Конечно, он этого хочет, подумала она, глядя, как за ним закрывается дверь. Ведь он всю жизнь прожил так, что его чувства не вступали в противоречие со здравым смыслом. К несчастью, Руби не обладала этой прекрасной способностью.
Руби торопливо нацарапала несколько слов на обрывке бумаги, оставила его на столе — там, где она отдала ему свое сердце, а он даже не понял этого, — и выскользнула из комнаты.
Глава 19
Руби автоматически двигалась под музыку, не мешая ее приятелю Дэну крутить и подбрасывать ее, но некогда пленявшие ее звуки не могли рассеять уныние, навалившееся на нее с момента срыва. Она снова ясно увидела Кэла, словно он стоял перед ней, и оступилась, врезавшись в партнера.
— Черт, Руби, ты погубишь мою репутацию лучшего танцора Кэмдена!
— Прости, Дэн, мне как-то неуютно сегодня! — крикнула Руби, пытаясь перекрыть радостную болтовню танцующих пар и музыку, и поморщилась от приступа головной боли.

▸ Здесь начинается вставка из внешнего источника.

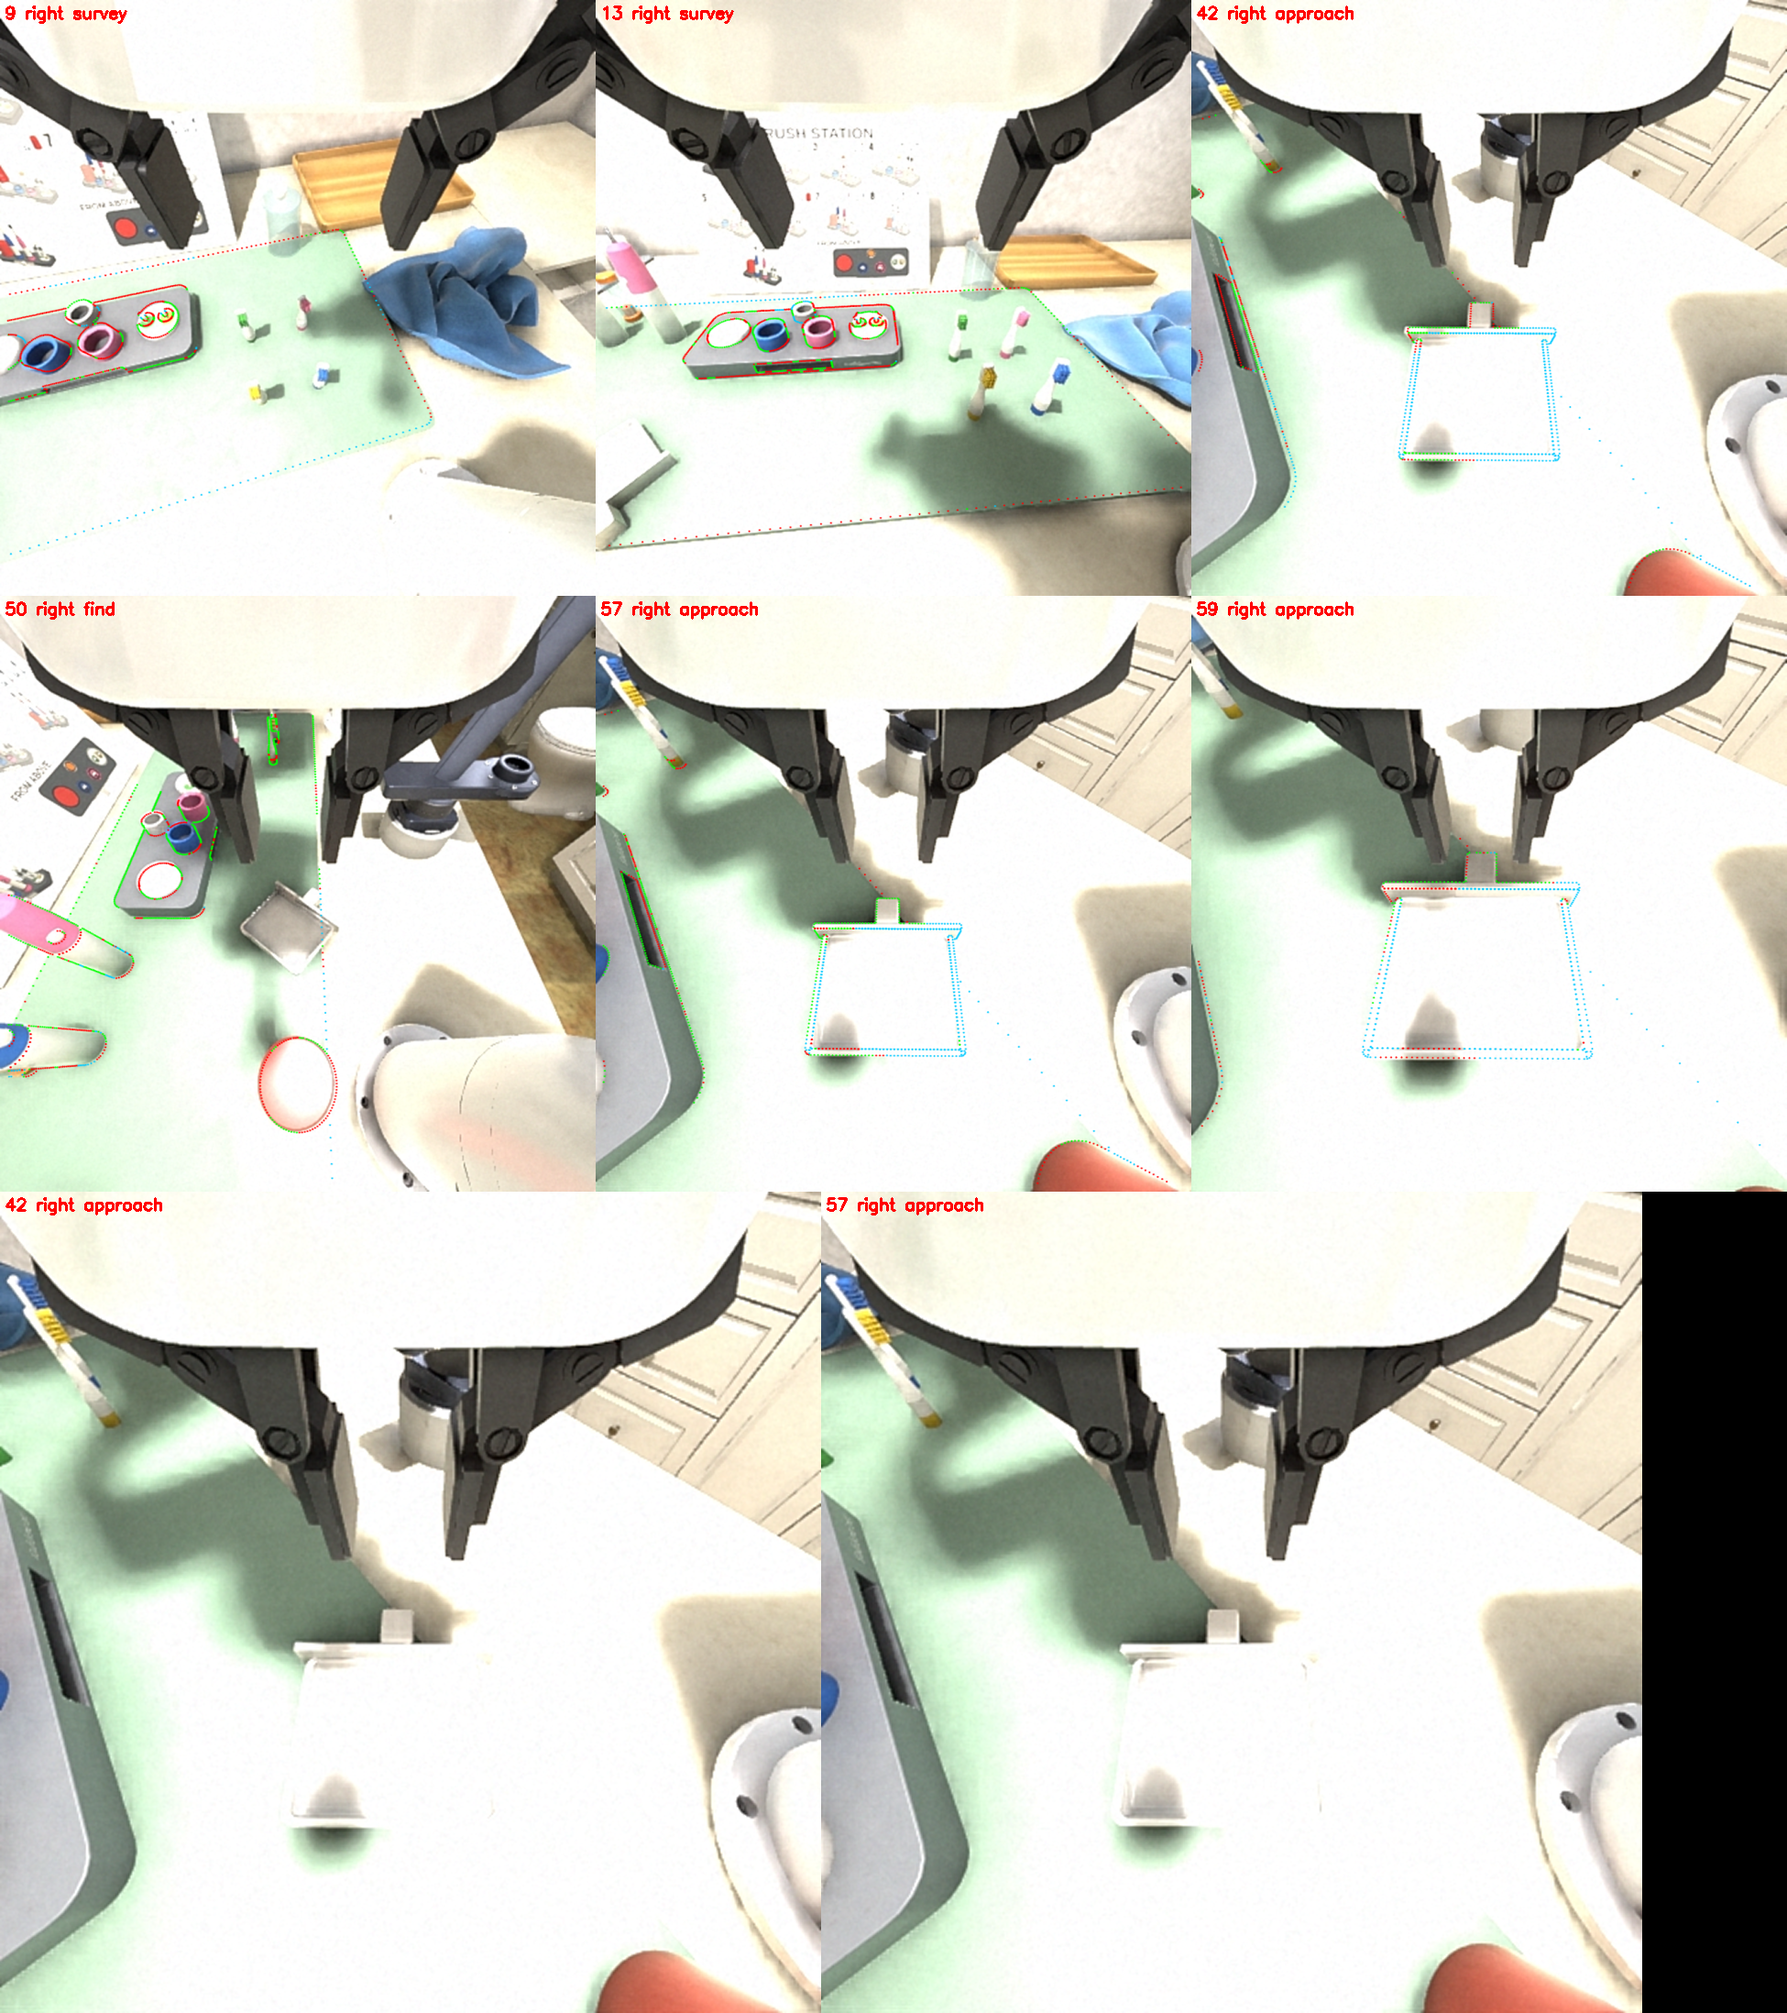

Не надо было приходить сюда, это место хранило слишком много воспоминаний. Но когда Дэн позвонил, Руби убедила себя, что должна пойти. От Кэла так и не было вестей, да и не стоило их ждать после того, что она написала ему. Однако Руби все равно встрепенулась и с надеждой схватила трубку, когда зазвонил телефон; осознав, с какой тоской она ожидала услышать голос Кэла, Руби поняла, что надо что-то делать с собой, и Дэн вполне мог помочь ей в этом. Они были старыми друзьями, и если она придет с ним, никакого нежелательного внимания к ней не будет.

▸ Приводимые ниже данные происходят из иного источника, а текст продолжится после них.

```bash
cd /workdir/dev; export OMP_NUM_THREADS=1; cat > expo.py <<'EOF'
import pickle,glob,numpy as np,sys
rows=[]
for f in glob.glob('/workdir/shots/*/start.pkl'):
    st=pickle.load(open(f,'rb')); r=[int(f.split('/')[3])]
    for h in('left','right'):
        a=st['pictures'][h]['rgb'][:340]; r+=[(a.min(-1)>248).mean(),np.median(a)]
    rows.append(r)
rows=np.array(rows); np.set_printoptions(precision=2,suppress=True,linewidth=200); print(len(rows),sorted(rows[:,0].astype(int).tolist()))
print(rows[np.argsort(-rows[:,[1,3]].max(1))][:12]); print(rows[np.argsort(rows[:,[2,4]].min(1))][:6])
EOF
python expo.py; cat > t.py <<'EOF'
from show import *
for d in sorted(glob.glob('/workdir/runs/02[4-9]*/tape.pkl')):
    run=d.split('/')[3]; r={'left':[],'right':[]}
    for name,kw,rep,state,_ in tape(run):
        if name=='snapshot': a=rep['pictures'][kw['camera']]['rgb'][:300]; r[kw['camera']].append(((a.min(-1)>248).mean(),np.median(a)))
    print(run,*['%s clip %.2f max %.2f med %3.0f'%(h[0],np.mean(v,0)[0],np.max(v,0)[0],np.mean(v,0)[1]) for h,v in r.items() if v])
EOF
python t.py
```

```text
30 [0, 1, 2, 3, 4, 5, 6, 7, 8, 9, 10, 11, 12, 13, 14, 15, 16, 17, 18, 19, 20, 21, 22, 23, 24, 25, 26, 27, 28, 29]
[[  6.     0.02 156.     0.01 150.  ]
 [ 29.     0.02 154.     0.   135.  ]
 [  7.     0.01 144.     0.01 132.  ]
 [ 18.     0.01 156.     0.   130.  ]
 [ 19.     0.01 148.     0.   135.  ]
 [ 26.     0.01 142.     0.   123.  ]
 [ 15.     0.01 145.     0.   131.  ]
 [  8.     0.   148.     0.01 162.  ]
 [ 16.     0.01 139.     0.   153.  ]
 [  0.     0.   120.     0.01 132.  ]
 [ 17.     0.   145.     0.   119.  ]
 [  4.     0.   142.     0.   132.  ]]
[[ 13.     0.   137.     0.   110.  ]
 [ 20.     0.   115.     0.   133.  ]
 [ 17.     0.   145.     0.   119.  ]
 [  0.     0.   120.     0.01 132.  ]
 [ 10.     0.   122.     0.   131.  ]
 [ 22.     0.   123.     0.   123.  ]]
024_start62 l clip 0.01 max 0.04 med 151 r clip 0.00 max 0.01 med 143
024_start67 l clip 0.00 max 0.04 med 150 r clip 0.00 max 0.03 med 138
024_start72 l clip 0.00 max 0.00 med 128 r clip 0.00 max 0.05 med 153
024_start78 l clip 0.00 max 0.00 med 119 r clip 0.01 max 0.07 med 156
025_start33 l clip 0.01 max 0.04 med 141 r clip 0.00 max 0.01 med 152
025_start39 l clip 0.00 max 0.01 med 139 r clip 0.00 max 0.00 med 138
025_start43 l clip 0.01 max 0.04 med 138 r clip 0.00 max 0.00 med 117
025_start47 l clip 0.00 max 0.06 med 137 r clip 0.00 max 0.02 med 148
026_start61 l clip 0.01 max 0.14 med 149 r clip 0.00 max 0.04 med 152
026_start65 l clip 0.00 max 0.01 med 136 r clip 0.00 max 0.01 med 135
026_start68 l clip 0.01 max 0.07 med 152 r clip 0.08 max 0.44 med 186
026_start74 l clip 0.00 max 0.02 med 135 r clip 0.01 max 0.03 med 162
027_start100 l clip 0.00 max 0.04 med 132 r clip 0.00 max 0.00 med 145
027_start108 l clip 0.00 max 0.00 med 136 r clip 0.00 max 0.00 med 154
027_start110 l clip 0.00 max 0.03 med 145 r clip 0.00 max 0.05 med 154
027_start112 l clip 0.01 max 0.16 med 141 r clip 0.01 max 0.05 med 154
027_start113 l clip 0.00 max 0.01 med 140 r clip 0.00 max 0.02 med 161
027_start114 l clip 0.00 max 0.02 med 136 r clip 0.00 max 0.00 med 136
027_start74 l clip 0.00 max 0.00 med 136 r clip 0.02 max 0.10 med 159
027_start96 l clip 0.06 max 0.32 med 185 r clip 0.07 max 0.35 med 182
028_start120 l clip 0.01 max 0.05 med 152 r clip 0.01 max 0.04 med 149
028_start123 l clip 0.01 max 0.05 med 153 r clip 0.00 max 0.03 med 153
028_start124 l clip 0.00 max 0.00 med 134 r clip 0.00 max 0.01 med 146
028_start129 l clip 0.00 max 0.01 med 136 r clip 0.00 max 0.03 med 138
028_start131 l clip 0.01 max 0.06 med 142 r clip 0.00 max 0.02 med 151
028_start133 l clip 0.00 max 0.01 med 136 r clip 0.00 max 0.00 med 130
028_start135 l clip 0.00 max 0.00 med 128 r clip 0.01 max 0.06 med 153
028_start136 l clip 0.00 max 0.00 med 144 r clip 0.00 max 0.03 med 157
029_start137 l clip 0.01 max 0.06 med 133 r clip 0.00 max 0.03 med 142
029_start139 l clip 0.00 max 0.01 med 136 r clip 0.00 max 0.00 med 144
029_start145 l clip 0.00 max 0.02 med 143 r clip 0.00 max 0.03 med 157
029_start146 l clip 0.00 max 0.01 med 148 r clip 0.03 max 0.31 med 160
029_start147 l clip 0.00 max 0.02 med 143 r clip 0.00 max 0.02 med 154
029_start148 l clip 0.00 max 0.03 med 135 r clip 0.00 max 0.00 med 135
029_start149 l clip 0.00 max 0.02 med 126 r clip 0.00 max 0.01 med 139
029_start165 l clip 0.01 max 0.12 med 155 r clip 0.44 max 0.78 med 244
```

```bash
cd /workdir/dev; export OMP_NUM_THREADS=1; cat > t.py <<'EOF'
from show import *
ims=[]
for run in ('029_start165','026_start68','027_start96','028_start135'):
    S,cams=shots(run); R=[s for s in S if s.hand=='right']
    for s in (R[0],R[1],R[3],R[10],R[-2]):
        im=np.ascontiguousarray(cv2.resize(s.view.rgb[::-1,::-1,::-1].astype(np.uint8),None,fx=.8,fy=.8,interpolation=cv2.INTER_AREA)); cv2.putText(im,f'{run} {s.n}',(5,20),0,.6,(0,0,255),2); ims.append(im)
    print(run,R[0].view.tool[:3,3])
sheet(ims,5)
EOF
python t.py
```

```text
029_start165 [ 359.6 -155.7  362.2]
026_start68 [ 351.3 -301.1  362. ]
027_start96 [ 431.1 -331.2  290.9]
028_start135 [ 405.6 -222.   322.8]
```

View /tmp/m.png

Как это ни тяжело, пора прекращать жалеть себя. Да, она наконец попалась в ловушку, хотя всегда считала себя слишком умной и проницательной, чтобы дать себя перехитрить. Теперь она понимала, что отношения, которые она считала любовью, ею не были. Ей нравилось чувство единения с другим человеком, нравились романтика и сильные переживания, но только сейчас она поняла, что такое любовь. Любовь объединяла Мэдди и Рая и родителей Руби; любовь предполагала, что придется рисковать; любовь требовала отдавать себя всю без остатка и не ждать, что хоть что-то вернется к тебе.
Через всю жизнь Руби пронесла обиду на мать за то, что она рассказала отцу о своей измене, о том, что Ник не его сын. Она не понимала, почему мать не смогла промолчать, утаить правду, не разрушать мир в семье. Теперь же ей было ясно, какой смелой и сильной была ее мать, чего ей стоило так долго хранить тайну. Много лет она в одиночку несла бремя вины, которое не позволило ей любить сына так, как следовало бы, потому что она слишком сильно любила своего мужа. Своим молчанием она защищала не себя, а его, но в конце концов, измученная болезнью, она не выдержала и заговорила.